The Linux Foundation reveals the “ugly” secret of how open source is draining your budget
The Linux Foundation reveals the “ugly” secret of how open source is draining your budget
https://thenewstack.io/roi-open-source-contribution/
Publish Date: 2026-02-25 13:23:00
Source Domain: thenewstack.io
Companies actively investing in open source are seeing massive returns, while those treating it as “freeware” are drowning in technical debt.
Here is the tech industry’s ugly little secret: Companies make billions from open source while spending peanuts to support it. A new report from the Linux Foundation, ROI for Open Source Software Contribution, reveals that organizations giving back to their core projects realize a staggering 2x to 5x return on their investment across code, community, and capital.
“Organizations that contribute back to the projects they depend on realize between 2x and 5x return on their open source investment…”
Oh, and those that don’t? Organizations that only consume open source and maintain private forks face high hidden costs, with technical debt and duplicated engineering effort adding up to millions of dollars in avoidable spending
How bad is it? According to the report, “Nearly half of all organizations (45%) maintain private forks of OSS components – averaging 86 forks per organization and consuming over 5,000 labor hours per release cycle. These private forks represent technical debt that compounds over time, as organizations trade short-term expediency for long-term maintenance burdens. Meanwhile, misalignment between open source project roadmaps and specific downstream functionality requirements costs organizations an average of $670,000 annually in workarounds alone.” That’s real money and real loss.
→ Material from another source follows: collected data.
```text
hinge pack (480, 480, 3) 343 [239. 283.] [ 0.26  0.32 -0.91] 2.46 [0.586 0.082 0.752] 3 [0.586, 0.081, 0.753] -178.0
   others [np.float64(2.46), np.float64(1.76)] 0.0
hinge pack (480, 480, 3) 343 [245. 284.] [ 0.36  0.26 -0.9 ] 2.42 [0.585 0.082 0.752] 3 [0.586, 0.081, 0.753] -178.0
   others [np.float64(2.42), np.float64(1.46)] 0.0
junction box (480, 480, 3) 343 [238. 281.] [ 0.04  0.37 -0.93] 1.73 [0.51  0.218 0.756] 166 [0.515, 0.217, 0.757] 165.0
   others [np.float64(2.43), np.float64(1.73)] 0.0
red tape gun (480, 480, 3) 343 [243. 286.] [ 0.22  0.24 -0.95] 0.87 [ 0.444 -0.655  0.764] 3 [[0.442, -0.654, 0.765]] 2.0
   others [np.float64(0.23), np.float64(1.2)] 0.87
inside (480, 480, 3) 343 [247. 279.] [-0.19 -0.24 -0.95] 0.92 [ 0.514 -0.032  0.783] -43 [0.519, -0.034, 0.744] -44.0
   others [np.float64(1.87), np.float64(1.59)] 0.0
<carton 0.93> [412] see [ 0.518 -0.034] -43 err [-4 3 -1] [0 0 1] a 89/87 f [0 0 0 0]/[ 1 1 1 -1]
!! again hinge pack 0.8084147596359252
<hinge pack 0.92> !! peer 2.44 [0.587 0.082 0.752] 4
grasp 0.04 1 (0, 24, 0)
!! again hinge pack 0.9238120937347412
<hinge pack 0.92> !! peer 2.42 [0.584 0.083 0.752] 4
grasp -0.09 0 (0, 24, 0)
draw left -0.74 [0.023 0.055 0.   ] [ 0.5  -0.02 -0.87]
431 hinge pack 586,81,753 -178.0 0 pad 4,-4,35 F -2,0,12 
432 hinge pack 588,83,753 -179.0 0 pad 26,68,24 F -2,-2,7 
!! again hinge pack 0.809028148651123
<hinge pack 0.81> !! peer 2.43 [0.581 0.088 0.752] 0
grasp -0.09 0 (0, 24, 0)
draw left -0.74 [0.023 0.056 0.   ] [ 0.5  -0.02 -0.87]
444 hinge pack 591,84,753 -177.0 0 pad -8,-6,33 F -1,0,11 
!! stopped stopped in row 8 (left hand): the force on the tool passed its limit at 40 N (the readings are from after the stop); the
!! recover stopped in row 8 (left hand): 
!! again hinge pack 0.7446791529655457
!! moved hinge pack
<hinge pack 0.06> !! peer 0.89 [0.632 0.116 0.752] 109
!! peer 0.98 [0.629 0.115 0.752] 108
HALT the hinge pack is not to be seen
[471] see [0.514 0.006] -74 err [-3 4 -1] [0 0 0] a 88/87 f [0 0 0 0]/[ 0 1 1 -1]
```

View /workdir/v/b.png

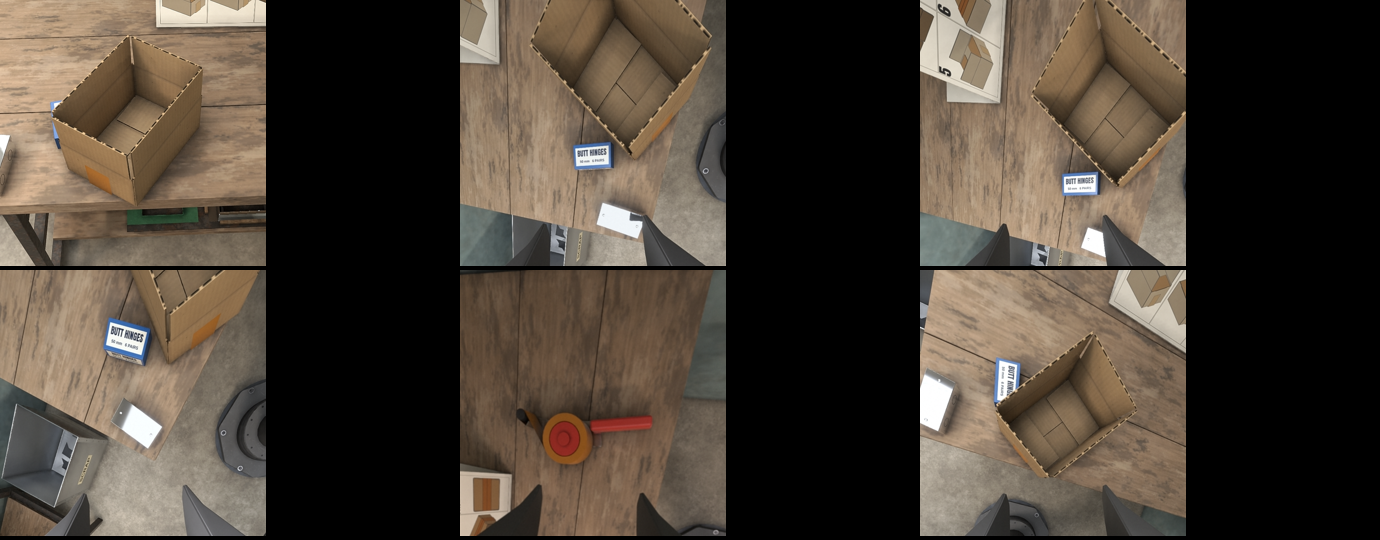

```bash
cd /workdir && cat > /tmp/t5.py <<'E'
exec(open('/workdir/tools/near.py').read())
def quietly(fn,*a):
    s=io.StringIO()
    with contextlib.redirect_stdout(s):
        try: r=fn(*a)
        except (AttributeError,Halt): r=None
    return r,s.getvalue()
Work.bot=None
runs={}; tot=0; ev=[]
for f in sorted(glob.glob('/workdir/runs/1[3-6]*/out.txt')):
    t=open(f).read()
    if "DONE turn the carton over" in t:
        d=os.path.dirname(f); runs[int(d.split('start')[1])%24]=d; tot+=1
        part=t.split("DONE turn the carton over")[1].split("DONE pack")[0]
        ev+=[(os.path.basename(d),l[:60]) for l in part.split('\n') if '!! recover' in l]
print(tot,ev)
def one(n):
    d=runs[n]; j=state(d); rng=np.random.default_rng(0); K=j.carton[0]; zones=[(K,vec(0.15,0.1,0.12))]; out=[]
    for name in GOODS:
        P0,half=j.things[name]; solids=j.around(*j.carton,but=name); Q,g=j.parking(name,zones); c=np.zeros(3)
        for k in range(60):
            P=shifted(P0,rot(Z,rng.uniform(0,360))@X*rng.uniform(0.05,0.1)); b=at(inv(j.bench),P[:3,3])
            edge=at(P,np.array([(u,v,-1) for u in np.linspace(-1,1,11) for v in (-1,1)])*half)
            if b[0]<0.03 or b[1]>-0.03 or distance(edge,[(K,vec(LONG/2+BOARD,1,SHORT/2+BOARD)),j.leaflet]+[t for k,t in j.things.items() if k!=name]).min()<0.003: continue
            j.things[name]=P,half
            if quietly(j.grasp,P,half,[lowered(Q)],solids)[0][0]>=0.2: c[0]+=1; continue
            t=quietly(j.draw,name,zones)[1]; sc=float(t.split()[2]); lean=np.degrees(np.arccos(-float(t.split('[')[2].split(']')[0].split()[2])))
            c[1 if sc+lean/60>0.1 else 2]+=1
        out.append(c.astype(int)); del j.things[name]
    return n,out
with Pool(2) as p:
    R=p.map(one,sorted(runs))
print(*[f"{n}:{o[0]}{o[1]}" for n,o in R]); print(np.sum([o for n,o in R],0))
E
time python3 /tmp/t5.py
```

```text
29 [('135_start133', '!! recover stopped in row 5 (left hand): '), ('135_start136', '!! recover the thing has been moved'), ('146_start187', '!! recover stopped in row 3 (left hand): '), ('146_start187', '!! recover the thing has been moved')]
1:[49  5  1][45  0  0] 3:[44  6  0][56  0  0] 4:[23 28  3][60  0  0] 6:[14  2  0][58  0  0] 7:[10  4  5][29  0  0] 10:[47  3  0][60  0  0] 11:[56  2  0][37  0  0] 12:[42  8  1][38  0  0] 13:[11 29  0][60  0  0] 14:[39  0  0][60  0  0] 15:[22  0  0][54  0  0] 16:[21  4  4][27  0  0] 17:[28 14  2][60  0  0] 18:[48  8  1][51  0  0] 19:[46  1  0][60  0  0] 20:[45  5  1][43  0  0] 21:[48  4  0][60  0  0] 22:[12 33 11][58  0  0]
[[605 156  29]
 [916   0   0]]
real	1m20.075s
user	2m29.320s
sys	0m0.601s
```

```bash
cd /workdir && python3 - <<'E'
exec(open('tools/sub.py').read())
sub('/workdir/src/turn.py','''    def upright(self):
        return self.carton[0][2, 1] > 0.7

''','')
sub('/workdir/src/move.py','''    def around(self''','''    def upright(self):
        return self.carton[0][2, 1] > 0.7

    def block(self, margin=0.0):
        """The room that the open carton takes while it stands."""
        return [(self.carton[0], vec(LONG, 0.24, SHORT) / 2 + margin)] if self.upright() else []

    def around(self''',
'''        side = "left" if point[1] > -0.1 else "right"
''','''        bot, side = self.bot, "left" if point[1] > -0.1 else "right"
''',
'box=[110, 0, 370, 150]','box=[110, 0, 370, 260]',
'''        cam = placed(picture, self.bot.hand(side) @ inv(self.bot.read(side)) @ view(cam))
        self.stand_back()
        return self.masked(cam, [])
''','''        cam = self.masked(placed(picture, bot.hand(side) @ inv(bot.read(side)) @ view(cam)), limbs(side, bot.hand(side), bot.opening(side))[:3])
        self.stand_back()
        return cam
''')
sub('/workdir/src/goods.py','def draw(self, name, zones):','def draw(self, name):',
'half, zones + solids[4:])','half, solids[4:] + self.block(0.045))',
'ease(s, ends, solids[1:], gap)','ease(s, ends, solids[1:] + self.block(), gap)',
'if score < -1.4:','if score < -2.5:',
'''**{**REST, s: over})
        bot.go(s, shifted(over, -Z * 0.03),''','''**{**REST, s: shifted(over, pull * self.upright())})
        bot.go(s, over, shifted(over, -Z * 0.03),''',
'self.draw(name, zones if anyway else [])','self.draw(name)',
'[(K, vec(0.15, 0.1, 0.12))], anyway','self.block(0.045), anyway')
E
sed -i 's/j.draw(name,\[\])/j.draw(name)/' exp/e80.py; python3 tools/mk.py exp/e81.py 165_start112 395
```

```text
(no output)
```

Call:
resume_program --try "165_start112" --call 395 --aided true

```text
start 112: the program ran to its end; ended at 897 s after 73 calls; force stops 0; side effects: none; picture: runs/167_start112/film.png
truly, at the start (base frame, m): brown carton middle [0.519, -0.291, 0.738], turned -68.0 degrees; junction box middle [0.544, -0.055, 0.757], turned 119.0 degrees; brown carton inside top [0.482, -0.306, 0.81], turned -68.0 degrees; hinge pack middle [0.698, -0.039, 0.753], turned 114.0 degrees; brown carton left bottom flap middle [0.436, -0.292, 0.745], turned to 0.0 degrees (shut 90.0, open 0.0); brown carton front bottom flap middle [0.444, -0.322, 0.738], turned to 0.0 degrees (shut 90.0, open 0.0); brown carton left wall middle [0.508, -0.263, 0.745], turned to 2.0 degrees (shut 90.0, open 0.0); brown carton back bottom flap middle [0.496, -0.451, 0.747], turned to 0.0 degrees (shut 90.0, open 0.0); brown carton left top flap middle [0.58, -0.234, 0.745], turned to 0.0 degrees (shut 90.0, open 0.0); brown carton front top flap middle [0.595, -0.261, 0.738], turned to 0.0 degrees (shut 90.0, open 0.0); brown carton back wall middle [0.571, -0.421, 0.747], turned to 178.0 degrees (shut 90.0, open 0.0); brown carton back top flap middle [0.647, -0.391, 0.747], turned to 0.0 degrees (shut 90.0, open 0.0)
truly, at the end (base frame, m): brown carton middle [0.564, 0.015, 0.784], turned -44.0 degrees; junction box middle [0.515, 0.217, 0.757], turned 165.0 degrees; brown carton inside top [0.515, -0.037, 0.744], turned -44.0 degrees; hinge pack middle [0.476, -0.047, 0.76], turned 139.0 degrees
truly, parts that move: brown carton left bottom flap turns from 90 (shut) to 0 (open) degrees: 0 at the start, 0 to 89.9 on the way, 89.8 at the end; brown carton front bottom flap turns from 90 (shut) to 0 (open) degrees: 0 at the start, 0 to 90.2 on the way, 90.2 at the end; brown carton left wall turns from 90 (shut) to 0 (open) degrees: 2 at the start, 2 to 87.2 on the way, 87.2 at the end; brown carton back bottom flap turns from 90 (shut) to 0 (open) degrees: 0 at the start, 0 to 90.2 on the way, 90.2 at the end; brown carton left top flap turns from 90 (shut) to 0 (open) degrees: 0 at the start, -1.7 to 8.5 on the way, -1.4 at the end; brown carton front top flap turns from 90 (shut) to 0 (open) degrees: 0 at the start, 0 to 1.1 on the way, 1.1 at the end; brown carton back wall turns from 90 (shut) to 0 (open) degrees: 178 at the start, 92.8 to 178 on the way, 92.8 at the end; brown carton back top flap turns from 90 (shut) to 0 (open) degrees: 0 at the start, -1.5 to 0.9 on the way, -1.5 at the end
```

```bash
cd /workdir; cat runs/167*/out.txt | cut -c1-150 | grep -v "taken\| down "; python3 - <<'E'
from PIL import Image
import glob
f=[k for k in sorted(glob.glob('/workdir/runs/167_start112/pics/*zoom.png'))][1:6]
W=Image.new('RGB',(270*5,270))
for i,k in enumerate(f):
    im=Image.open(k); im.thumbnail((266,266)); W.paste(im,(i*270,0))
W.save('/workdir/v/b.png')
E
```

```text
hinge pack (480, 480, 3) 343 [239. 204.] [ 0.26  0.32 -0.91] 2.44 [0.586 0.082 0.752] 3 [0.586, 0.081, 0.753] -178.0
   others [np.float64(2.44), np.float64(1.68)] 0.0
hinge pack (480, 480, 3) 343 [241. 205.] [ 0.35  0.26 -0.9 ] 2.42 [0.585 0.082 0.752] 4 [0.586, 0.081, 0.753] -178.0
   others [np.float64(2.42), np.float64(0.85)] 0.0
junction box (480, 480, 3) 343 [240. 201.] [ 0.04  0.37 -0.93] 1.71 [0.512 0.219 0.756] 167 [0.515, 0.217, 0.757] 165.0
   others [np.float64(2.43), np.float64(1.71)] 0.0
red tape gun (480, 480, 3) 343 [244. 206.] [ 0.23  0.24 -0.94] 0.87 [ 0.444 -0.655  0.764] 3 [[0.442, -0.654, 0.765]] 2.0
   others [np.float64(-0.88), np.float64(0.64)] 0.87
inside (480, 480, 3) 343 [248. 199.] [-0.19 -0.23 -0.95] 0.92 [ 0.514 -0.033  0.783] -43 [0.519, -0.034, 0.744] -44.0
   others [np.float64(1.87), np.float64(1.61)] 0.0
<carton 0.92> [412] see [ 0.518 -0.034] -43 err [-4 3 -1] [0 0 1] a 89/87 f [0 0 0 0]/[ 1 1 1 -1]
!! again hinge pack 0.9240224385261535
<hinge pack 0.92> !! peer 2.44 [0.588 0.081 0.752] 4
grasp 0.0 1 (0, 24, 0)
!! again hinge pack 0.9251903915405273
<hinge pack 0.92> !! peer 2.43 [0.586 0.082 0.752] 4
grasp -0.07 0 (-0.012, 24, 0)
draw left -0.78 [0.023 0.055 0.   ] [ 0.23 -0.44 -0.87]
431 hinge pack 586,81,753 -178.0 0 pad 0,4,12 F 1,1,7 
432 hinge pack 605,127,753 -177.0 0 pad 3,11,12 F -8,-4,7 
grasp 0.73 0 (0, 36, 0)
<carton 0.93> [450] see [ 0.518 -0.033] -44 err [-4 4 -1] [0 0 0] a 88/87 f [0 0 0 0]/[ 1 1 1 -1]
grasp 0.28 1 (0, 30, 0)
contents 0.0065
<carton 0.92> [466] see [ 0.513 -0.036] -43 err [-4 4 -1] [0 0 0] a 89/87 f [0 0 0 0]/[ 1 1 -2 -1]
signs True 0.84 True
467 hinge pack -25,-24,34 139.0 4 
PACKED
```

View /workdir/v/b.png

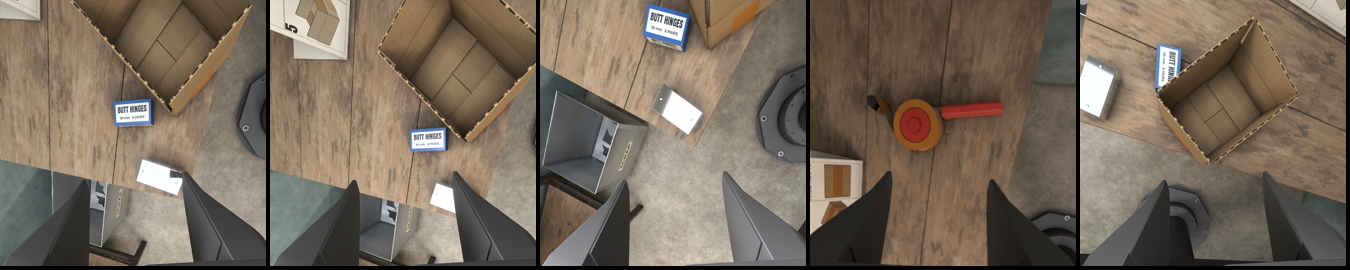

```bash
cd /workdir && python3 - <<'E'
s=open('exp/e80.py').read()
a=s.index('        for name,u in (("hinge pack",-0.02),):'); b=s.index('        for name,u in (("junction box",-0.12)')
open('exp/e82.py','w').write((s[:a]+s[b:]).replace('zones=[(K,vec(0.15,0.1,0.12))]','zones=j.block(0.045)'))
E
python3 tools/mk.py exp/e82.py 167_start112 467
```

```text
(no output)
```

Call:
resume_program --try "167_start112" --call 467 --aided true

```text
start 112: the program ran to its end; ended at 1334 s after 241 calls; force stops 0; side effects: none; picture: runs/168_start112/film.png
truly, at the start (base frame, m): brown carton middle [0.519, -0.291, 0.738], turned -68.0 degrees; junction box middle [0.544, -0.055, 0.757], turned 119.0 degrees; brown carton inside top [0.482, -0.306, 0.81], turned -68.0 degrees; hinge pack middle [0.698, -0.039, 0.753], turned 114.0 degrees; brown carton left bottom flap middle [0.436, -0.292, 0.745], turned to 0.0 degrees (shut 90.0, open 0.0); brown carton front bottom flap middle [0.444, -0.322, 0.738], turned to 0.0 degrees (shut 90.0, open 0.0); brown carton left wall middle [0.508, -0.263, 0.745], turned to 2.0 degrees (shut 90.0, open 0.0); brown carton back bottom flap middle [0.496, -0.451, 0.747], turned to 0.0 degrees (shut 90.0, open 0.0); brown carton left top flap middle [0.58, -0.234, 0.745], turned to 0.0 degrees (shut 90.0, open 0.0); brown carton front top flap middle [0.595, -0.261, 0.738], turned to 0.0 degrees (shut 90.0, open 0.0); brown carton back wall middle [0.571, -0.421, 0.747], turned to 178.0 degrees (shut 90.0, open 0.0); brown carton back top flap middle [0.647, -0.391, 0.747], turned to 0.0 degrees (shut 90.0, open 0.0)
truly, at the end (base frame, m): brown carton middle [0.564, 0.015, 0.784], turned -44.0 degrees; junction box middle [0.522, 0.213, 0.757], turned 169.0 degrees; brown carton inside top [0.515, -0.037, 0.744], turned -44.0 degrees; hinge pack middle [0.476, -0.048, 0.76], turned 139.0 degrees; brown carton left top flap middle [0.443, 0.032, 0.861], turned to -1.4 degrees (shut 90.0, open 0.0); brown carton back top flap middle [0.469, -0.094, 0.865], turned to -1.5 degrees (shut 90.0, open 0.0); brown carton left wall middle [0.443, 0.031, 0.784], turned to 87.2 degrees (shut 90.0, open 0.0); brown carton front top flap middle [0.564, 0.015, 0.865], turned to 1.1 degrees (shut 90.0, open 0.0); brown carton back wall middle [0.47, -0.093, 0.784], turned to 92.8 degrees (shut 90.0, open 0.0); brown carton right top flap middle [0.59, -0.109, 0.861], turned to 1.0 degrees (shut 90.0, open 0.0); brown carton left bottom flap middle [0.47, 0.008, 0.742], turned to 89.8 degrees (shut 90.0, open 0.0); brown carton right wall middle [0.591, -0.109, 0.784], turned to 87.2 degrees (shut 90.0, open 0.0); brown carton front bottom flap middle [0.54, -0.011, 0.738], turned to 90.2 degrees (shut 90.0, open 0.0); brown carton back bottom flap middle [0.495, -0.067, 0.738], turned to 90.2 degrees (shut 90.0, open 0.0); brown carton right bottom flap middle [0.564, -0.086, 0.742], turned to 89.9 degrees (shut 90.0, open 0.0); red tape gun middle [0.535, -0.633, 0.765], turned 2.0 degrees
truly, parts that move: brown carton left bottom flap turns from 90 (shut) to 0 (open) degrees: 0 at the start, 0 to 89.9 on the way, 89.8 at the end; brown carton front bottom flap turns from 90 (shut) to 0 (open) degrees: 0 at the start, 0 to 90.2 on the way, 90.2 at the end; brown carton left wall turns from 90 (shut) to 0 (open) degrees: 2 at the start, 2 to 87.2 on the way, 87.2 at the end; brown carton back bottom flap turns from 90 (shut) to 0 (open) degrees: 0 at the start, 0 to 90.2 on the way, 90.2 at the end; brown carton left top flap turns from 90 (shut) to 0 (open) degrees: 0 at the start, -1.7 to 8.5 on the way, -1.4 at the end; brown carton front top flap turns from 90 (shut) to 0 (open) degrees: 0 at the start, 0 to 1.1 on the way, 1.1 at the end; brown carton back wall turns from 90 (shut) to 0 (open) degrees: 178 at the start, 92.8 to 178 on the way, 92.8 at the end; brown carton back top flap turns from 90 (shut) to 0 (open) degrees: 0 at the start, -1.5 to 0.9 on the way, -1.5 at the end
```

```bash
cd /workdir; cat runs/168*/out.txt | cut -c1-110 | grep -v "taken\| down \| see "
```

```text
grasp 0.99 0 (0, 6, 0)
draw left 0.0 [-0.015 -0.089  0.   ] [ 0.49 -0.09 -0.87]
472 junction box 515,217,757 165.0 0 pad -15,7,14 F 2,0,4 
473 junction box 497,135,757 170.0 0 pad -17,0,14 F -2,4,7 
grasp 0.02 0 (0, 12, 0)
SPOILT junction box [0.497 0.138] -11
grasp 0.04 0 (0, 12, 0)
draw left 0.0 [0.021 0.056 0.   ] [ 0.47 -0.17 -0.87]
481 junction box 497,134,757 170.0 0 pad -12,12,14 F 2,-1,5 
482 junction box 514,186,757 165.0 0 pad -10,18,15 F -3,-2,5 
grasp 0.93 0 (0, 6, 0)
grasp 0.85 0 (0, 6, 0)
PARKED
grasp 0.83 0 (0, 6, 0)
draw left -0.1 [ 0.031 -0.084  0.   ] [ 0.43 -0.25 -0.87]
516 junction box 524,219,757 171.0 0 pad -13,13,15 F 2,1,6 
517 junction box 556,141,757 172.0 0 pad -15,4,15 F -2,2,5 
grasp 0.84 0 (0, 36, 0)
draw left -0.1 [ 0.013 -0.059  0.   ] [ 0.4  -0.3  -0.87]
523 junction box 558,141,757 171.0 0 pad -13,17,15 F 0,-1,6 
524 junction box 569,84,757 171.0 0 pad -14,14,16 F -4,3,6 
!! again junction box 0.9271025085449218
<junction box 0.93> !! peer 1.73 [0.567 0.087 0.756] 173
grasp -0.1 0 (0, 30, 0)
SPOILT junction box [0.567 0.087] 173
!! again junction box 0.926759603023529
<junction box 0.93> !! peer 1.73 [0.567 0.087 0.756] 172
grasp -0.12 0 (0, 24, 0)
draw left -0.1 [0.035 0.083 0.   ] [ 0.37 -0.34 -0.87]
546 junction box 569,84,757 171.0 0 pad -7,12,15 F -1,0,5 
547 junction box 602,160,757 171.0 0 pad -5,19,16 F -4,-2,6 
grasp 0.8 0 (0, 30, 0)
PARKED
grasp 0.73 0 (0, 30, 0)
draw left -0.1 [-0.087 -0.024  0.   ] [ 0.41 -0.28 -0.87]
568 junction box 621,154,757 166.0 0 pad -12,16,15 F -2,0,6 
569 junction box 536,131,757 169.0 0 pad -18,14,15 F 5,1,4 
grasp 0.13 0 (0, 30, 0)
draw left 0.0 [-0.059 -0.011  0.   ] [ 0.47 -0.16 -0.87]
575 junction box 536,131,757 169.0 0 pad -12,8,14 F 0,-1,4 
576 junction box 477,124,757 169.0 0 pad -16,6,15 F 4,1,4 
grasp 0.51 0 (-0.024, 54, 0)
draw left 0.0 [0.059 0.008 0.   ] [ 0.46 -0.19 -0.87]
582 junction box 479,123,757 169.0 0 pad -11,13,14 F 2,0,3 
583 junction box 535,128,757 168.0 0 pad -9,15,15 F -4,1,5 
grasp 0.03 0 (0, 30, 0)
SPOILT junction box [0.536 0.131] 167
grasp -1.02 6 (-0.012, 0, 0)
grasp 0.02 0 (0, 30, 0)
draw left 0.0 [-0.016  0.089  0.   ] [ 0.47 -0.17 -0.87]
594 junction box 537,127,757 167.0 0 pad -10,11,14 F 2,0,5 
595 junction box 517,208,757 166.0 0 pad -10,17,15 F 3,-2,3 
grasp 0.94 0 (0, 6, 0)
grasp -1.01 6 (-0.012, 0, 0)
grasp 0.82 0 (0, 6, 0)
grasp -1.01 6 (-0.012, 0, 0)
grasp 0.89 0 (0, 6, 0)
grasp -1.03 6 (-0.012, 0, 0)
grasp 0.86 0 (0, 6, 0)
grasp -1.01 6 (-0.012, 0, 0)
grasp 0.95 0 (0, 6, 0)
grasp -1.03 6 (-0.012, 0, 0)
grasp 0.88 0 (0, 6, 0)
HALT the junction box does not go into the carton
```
So, the report draws a sharp line between ROI from simply using open source and ROI from contributing back.
“It was well understood that we had a lot of economic value from open source use,” noted Hilary Carter, the Linux Foundation’s senior VP of research, in a panel discussion held on Tuesday at the Linux Foundation Member Summit in Napa, California.
“But there was still this gap in understanding the value of contributing back in different contexts, in terms of code, in terms of community…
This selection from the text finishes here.